Before the course begins, you might like to read chapter 2 of "Deformation Mechanism Maps" by Frost and Ashby, which gives a good overview of different deformation processes, including the lattice resistance. You should also read chapter 17, which is concerned with how materials fall into groups with similar properties. Another book to read is J.J. Gilman, "Electronic Basis of the Strength of Materials".

This lecture course will cover:

  • Why do dislocations form? Is there a resistance to their movement? Misfit energy of a dislocation: in-plane strains and misalignments. Relation of misalignment to interatom potential. Why do dislocations form. The work required to move a dislocation: concept of the lattice resistance. How does the misfit energy change as the dislocation moves.
  • How do the predictions compare with observations? What controls ease of dislocation motion. Effect of the dislocation width. The lattice resistance in some typical materials. Diamond (also Si, GaAs), glide and shuffle planes; TiC, TiN; b.c.c. metals, e.g. Fe; c.c.p. metals. Overall comparison with observations. Effect of crystal structure and bonding.
  • How is dislocation motion possible below the Peierls stress? Deformation as a thermally activated process. The rate of flow and the dislocation velocity. Magnitude of the activation energy. Effect of τ on the activation energy. Effect of applied stress on dislocation velocity. Temperature dependence of yield stress.
  • How important is temperature when other obstacles control dislocation motion? When is deformation thermally activated. Other obstacles to dislocation motion: forest dislocations. Comparison of magnitude of effect of forest dislocations and lattice resistance. Estimate of energy required to overcome forest dislocation obstacles. Comparison with observed behaviour in Fe and Ni. Logarithmic creep and limited thermal activation.

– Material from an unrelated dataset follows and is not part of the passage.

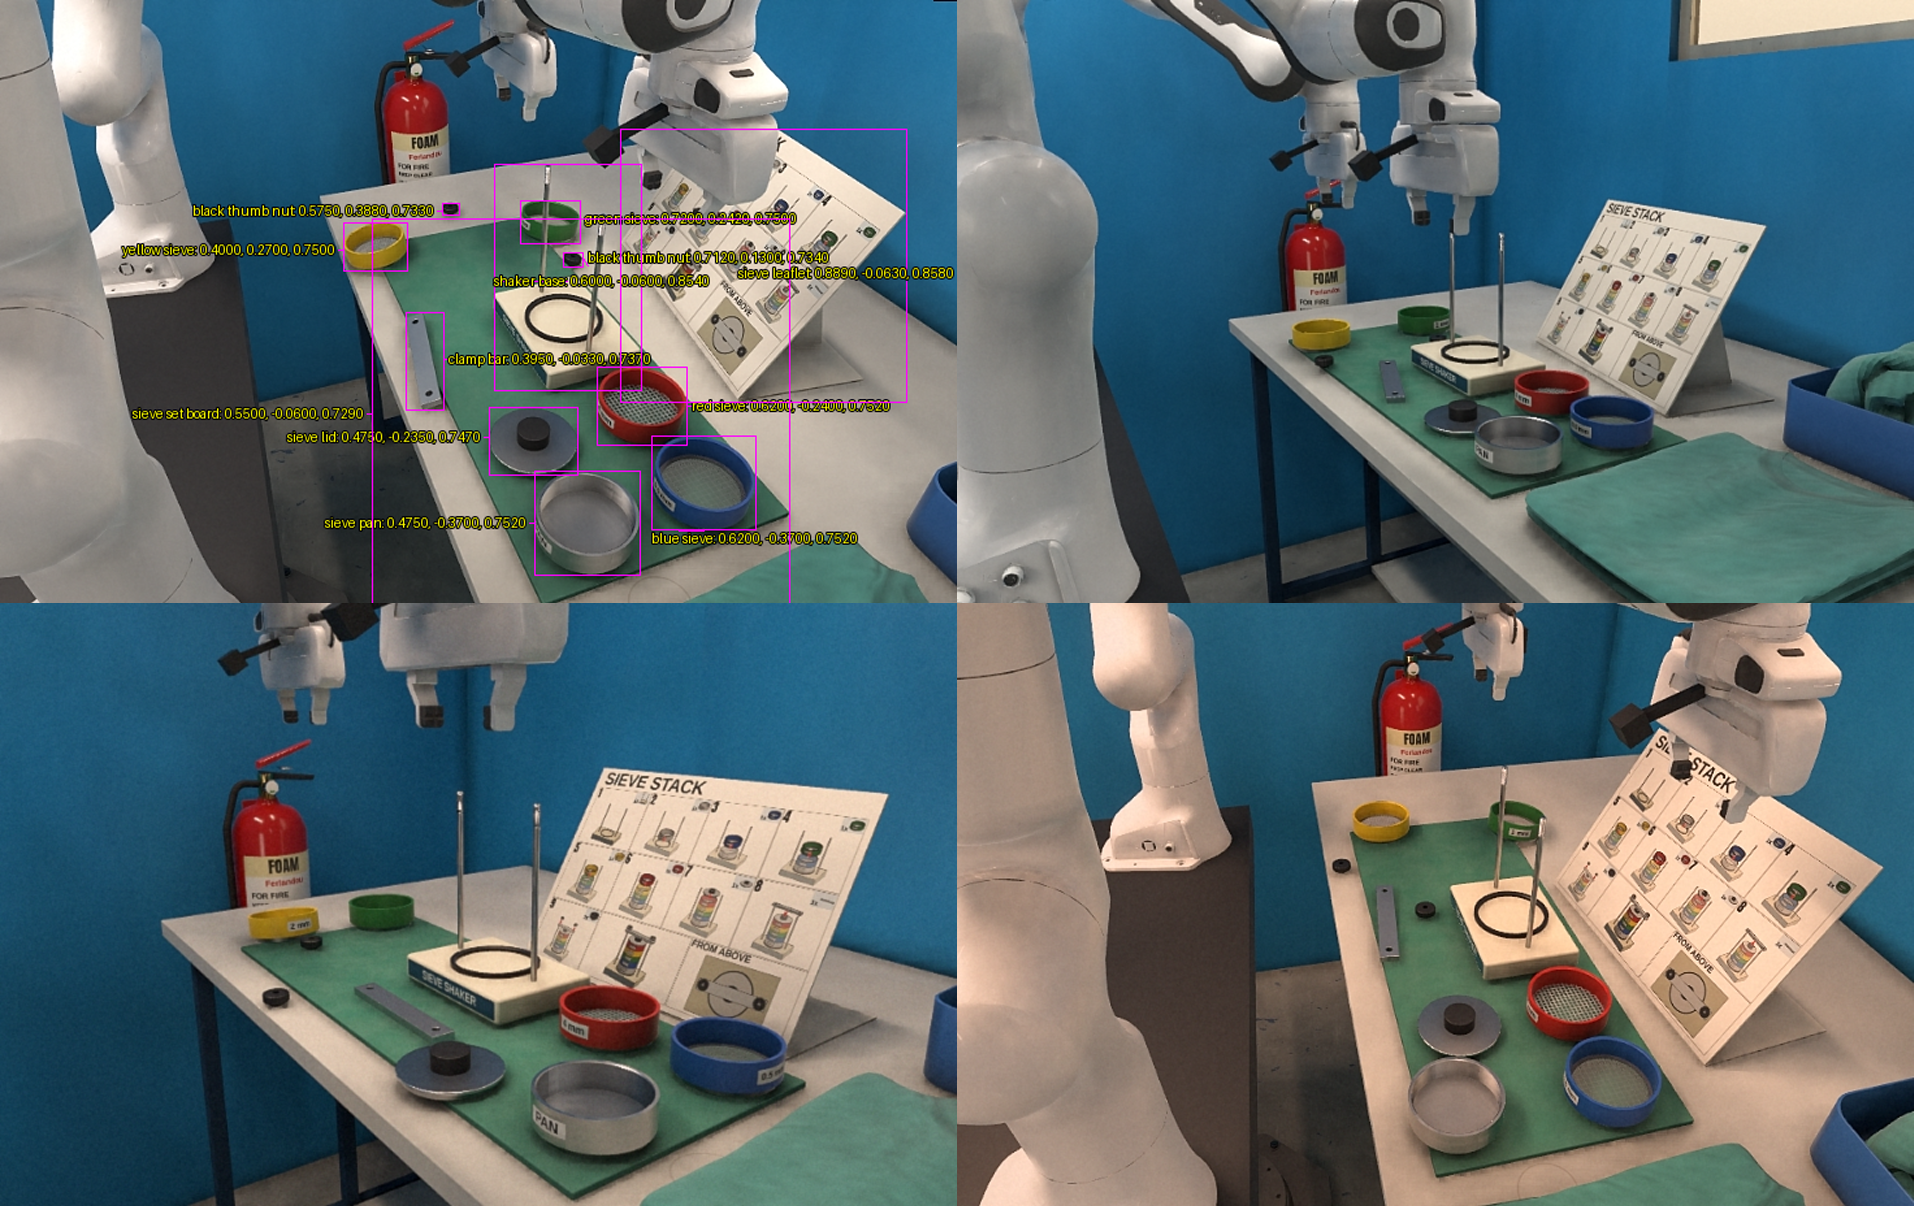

  • Why does jerky flow occur? Yield drops and Lüders bands. Criteria for yield drop behaviour in crystals. Change in dislocation density during yielding, e.g. Cu. Effect of strain-rate exponent, e.g. Fe. Solutes. Lüders bands and forming, e.g. nylon.
  • How can deformation occur without work hardening? Recovery, its importance in processes at high temperatures. Rate of recovery. Friedel equation, e.g. LiF. Glide and recovery together: steady-state dislocation creep. Predictions and observations of creep rates. Role of diffusion. Comparison with experimental observations.
  • Why limit glide if diffusion is rate controlling? Dislocation glide in particle hardened systems. Effects of increasing temperature on glide. Particle-hardened alloys.
  • How else might creep occur? Diffusional flow. Effect of applied stress on atom potential at grain boundaries. Rate of flow. Importance of grain-size. Need for grain-boundary sliding.
  • Can we replace nickel-based superalloys? Advantages of present systems. Uses & requirements. Possibilities: elements, compounds & intermetallics. Complications. Platinum group alloys. Refractory metal alloys. Others.
  • Stability against failure. Inhomogeneous flow in solid materials. Superplasticity. The onset of tensile failure and necking. Observations of flow in superplastic alloys. Interacting flow processes. Mechanisms of superplastic flow. Superplastic materials and forming, e.g. Ti, SiC.